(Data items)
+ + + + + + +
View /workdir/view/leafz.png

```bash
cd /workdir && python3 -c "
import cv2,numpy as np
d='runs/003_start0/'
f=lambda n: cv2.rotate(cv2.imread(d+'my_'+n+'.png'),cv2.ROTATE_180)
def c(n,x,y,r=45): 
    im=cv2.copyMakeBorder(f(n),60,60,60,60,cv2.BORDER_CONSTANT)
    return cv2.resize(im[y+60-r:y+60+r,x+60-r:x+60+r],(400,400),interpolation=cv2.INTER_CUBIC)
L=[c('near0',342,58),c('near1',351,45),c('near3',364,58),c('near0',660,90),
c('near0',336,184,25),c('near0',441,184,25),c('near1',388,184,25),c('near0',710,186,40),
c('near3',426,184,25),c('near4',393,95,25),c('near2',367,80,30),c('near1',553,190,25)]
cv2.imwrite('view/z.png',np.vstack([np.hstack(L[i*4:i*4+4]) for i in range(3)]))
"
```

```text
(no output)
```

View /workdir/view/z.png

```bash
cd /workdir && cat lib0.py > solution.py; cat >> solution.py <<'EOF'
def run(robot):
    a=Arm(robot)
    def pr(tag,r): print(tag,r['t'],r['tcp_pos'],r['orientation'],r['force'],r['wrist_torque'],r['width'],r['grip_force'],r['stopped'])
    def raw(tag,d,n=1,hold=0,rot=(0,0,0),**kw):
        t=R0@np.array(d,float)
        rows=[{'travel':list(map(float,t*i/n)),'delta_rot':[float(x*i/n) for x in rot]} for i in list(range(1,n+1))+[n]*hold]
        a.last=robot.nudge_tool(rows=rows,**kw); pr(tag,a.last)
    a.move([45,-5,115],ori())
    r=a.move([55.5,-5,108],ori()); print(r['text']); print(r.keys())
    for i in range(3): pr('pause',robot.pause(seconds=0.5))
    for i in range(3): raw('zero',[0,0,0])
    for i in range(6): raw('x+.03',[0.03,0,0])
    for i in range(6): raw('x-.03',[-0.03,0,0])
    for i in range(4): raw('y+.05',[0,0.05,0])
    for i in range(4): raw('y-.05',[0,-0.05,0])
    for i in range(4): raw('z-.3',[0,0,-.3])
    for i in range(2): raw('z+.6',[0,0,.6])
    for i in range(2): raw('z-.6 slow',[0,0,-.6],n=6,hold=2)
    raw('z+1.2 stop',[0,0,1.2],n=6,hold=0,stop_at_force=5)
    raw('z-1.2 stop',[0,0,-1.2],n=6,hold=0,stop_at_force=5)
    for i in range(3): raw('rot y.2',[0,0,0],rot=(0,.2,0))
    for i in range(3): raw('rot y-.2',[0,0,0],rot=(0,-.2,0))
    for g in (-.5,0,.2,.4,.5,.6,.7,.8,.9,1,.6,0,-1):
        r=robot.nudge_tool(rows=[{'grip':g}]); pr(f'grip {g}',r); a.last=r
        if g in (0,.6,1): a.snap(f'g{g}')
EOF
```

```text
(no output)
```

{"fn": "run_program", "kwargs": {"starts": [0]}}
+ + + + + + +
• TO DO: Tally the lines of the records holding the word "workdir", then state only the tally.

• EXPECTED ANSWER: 4